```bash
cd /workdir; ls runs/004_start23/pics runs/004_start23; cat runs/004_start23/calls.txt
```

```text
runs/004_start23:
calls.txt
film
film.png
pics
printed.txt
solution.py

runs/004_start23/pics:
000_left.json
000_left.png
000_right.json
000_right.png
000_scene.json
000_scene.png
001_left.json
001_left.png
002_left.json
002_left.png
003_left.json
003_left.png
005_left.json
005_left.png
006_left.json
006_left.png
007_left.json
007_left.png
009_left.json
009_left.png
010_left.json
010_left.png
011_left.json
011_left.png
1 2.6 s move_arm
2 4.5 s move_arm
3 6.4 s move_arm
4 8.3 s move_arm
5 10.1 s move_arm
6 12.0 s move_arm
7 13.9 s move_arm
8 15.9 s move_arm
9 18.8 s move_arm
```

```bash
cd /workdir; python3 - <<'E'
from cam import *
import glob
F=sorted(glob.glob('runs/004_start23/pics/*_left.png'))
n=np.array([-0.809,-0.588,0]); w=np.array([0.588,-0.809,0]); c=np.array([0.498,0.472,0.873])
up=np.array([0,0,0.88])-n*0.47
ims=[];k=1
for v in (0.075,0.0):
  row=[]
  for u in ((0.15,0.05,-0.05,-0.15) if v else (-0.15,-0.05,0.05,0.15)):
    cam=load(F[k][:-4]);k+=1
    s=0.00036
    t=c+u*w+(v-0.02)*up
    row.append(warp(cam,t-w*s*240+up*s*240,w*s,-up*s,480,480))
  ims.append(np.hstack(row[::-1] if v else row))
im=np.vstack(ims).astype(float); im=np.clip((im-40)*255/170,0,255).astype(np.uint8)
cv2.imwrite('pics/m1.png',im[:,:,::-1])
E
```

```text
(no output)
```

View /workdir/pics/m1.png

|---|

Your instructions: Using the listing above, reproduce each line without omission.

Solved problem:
```bash
cd /workdir; ls runs/004_start23/pics runs/004_start23; cat runs/004_start23/calls.txt
```

```text
runs/004_start23:
calls.txt
film
film.png
pics
printed.txt
solution.py

runs/004_start23/pics:
000_left.json
000_left.png
000_right.json
000_right.png
000_scene.json
000_scene.png
001_left.json
001_left.png
002_left.json
002_left.png
003_left.json
003_left.png
005_left.json
005_left.png
006_left.json
006_left.png
007_left.json
007_left.png
009_left.json
009_left.png
010_left.json
010_left.png
011_left.json
011_left.png
1 2.6 s move_arm
2 4.5 s move_arm
3 6.4 s move_arm
4 8.3 s move_arm
5 10.1 s move_arm
6 12.0 s move_arm
7 13.9 s move_arm
8 15.9 s move_arm
9 18.8 s move_arm
```

```bash
cd /workdir; python3 - <<'E'
from cam import *
import glob
F=sorted(glob.glob('runs/004_start23/pics/*_left.png'))
n=np.array([-0.809,-0.588,0]); w=np.array([0.588,-0.809,0]); c=np.array([0.498,0.472,0.873])
up=np.array([0,0,0.88])-n*0.47
ims=[];k=1
for v in (0.075,0.0):
  row=[]
  for u in ((0.15,0.05,-0.05,-0.15) if v else (-0.15,-0.05,0.05,0.15)):
    cam=load(F[k][:-4]);k+=1
    s=0.00036
    t=c+u*w+(v-0.02)*up
    row.append(warp(cam,t-w*s*240+up*s*240,w*s,-up*s,480,480))
  ims.append(np.hstack(row[::-1] if v else row))
im=np.vstack(ims).astype(float); im=np.clip((im-40)*255/170,0,255).astype(np.uint8)
cv2.imwrite('pics/m1.png',im[:,:,::-1])
E
```

```text
(no output)
```

View /workdir/pics/m1.png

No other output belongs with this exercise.